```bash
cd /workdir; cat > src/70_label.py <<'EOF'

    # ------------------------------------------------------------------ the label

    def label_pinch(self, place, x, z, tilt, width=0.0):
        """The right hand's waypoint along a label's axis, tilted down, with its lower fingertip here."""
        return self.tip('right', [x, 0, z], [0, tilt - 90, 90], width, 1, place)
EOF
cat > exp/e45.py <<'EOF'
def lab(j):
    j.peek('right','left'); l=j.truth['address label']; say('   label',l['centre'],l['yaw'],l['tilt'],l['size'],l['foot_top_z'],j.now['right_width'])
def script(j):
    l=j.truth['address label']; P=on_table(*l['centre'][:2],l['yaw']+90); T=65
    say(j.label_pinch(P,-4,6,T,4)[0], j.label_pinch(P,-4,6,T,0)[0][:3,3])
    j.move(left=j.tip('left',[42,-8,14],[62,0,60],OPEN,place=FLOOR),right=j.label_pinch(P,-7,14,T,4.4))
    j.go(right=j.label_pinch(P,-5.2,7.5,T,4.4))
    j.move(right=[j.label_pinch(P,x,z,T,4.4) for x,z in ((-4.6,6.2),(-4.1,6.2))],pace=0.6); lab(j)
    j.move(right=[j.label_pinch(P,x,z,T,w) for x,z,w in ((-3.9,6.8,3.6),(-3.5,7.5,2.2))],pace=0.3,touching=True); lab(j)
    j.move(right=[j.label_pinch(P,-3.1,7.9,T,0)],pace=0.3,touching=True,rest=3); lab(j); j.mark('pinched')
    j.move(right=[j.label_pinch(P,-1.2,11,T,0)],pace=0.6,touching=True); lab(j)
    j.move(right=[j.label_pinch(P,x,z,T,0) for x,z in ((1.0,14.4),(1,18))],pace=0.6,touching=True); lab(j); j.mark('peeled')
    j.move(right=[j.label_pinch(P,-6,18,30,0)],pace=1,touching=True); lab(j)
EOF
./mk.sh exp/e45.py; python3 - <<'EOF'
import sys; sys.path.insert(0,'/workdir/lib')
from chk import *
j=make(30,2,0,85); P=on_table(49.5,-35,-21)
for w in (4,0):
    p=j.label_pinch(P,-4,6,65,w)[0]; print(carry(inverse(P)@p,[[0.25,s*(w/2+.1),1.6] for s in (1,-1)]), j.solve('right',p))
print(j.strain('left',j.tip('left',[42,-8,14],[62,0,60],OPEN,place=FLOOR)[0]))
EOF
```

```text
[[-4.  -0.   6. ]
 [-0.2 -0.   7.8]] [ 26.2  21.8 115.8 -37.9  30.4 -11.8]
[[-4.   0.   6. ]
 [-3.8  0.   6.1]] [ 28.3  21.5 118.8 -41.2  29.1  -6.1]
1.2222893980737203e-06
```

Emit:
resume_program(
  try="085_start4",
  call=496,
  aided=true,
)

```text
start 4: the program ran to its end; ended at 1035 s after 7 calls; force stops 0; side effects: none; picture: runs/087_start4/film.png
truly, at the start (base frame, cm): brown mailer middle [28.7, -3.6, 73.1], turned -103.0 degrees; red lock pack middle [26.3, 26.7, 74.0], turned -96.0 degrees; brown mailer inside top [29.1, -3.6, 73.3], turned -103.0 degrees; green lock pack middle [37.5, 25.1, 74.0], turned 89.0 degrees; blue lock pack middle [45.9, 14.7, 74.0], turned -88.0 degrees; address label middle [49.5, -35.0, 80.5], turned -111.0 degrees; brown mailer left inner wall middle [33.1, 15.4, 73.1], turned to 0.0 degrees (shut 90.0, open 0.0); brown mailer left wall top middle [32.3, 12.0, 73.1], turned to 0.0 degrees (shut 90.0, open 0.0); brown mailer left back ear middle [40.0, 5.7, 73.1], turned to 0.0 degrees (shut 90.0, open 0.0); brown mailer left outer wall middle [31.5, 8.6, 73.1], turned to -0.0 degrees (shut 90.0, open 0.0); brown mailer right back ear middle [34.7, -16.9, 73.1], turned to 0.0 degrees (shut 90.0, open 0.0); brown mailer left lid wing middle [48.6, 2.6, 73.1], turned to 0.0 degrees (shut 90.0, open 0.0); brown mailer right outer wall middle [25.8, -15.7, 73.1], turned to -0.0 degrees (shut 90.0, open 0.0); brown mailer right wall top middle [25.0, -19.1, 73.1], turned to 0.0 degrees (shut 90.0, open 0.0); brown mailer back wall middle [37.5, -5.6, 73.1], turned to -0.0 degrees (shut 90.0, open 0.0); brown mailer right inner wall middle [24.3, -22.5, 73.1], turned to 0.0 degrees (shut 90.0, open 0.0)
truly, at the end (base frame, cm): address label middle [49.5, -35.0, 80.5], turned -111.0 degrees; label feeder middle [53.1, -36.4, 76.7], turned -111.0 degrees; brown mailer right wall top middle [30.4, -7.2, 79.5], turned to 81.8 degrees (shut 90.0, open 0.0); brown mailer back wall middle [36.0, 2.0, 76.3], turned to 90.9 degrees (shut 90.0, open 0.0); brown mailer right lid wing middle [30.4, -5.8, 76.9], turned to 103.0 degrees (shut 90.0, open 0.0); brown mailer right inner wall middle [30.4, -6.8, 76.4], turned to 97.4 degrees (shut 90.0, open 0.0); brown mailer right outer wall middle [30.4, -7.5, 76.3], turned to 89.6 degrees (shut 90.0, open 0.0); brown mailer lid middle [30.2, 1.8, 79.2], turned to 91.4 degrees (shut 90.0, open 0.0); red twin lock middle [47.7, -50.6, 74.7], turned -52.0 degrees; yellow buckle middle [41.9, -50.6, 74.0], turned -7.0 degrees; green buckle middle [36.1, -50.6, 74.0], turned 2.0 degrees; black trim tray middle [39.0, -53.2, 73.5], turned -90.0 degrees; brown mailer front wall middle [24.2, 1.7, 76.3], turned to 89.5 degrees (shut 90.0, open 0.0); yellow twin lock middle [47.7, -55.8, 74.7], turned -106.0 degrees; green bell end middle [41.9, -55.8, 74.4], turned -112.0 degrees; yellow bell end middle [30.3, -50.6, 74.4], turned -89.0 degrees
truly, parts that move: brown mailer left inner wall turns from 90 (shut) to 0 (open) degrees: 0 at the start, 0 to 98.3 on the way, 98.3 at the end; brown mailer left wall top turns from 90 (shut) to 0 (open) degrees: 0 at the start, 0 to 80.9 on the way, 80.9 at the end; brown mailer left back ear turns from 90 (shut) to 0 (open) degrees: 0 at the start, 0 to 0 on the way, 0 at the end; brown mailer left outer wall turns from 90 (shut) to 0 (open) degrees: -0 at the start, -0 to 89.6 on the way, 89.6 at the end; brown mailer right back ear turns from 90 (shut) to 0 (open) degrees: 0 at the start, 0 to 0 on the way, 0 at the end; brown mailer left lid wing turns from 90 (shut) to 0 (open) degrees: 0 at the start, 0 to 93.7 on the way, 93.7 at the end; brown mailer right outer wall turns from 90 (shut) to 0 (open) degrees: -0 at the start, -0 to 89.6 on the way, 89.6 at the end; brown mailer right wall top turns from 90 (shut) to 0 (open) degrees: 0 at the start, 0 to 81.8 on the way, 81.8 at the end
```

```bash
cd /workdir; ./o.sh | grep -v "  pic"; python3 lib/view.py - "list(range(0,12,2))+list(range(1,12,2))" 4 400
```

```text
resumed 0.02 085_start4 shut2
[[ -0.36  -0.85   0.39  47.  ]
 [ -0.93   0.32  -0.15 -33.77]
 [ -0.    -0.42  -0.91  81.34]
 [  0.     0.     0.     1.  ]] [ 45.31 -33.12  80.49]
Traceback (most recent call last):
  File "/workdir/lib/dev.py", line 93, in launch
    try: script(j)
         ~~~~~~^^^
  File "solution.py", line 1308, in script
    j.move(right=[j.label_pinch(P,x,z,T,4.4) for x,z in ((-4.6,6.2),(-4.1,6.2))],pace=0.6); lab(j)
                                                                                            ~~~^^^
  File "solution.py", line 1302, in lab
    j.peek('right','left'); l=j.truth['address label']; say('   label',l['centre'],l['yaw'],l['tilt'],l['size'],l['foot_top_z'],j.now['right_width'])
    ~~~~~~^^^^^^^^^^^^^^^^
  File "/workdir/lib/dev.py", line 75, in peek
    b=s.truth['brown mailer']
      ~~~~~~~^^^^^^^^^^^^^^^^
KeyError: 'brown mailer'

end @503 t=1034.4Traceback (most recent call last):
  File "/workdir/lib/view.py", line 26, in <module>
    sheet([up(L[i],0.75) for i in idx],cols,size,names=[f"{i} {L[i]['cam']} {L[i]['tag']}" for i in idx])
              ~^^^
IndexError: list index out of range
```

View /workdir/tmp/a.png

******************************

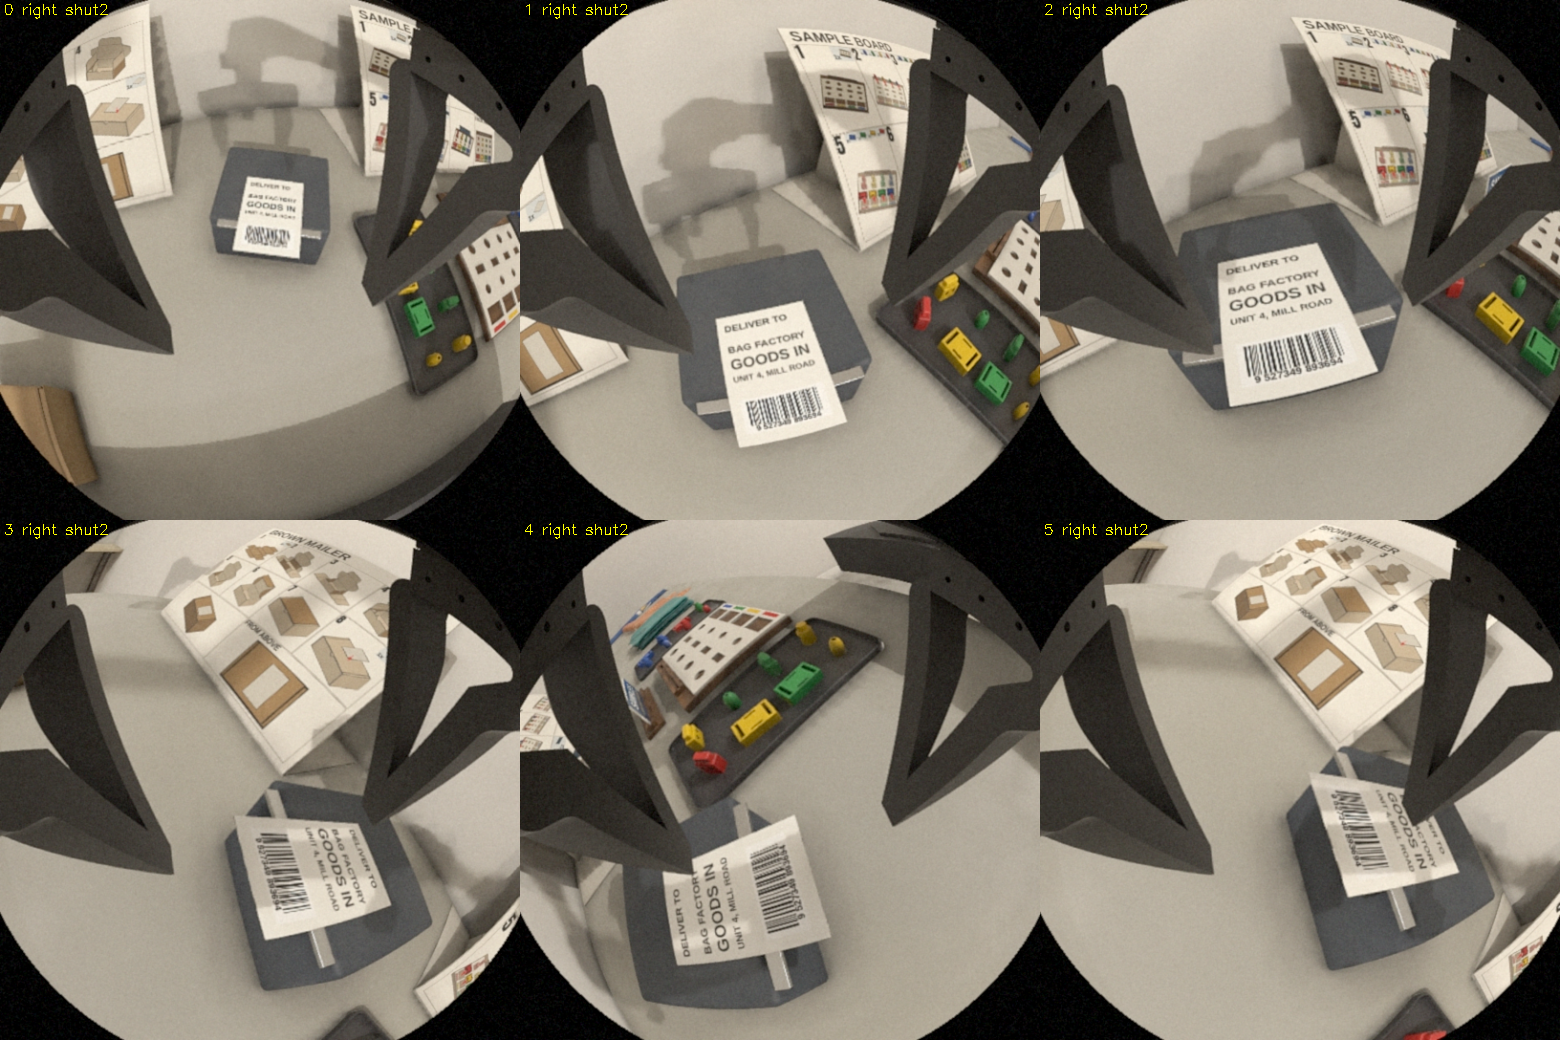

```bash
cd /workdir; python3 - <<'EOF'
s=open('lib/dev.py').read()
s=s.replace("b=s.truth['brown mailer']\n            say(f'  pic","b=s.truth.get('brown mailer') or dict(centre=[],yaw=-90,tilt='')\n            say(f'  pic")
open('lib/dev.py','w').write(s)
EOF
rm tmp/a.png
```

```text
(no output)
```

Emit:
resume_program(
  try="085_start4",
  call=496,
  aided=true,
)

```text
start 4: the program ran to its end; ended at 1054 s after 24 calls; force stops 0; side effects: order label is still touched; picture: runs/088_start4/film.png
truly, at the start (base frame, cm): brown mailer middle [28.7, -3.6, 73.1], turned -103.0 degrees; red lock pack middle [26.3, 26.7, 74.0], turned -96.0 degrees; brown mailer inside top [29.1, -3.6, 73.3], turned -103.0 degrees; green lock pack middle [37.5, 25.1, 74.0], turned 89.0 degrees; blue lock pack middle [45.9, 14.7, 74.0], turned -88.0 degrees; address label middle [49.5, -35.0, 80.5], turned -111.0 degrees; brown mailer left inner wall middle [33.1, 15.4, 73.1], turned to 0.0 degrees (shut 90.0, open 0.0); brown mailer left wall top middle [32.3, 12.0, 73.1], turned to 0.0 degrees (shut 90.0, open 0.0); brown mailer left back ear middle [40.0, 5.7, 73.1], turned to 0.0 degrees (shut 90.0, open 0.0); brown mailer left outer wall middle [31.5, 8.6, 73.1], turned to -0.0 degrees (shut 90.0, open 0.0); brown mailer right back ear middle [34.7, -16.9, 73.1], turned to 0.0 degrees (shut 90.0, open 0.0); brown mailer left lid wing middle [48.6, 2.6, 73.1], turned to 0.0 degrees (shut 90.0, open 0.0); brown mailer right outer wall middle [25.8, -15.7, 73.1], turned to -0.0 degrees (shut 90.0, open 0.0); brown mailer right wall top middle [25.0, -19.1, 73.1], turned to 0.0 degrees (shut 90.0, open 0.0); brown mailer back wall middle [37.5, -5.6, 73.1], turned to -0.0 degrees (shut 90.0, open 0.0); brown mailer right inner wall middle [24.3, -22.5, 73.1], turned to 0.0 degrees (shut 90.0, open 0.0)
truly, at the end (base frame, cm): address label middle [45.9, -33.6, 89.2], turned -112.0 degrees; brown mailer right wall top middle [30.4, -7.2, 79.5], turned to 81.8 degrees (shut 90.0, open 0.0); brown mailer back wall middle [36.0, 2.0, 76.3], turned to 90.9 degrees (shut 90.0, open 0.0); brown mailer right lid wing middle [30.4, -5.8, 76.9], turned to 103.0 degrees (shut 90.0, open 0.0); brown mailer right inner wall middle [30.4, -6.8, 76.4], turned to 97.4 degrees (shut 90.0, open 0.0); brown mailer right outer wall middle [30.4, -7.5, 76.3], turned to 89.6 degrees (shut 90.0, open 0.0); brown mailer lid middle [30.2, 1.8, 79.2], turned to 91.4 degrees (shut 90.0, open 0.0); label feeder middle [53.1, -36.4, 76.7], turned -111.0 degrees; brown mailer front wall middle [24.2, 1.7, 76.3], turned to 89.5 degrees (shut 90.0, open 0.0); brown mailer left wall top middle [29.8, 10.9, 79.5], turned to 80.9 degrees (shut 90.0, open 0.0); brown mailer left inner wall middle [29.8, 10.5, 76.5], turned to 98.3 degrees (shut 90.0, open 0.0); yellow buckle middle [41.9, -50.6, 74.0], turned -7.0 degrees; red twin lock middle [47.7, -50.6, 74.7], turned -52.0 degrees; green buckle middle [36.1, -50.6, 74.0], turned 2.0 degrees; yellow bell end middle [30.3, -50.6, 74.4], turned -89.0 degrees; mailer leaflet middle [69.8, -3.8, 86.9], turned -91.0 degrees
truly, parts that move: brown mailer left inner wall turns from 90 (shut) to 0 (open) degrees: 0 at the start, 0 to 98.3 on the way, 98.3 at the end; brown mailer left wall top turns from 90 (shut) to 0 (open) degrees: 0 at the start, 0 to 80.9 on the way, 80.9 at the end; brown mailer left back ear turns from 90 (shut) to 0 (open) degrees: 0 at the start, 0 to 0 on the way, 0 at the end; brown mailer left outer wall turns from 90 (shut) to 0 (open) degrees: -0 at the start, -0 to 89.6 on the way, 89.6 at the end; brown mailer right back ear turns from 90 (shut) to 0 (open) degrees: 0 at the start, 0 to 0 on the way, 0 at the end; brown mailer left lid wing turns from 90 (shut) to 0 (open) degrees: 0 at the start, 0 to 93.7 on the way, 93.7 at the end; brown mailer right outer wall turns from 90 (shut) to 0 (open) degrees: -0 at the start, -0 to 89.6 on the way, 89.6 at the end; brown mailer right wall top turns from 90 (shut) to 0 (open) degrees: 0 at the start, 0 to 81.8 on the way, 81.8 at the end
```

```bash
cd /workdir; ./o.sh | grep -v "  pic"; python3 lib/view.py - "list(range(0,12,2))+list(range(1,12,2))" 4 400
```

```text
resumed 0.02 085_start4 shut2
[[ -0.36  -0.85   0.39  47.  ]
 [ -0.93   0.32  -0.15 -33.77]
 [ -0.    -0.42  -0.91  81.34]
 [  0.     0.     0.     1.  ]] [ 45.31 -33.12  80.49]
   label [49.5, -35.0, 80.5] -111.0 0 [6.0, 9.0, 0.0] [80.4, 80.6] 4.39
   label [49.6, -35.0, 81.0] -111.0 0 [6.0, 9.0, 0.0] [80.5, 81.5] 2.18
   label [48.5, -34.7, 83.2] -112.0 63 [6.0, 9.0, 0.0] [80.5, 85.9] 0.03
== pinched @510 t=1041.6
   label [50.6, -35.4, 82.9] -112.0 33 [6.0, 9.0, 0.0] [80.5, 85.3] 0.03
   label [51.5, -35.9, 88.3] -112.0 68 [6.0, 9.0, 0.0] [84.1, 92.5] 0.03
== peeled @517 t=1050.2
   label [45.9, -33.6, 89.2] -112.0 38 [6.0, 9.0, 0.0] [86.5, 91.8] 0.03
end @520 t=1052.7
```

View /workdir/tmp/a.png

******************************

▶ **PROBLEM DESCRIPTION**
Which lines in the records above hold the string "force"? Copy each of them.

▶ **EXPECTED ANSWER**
start 4: the program ran to its end; ended at 1035 s after 7 calls; force stops 0; side effects: none; picture: runs/087_start4/film.png
start 4: the program ran to its end; ended at 1054 s after 24 calls; force stops 0; side effects: order label is still touched; picture: runs/088_start4/film.png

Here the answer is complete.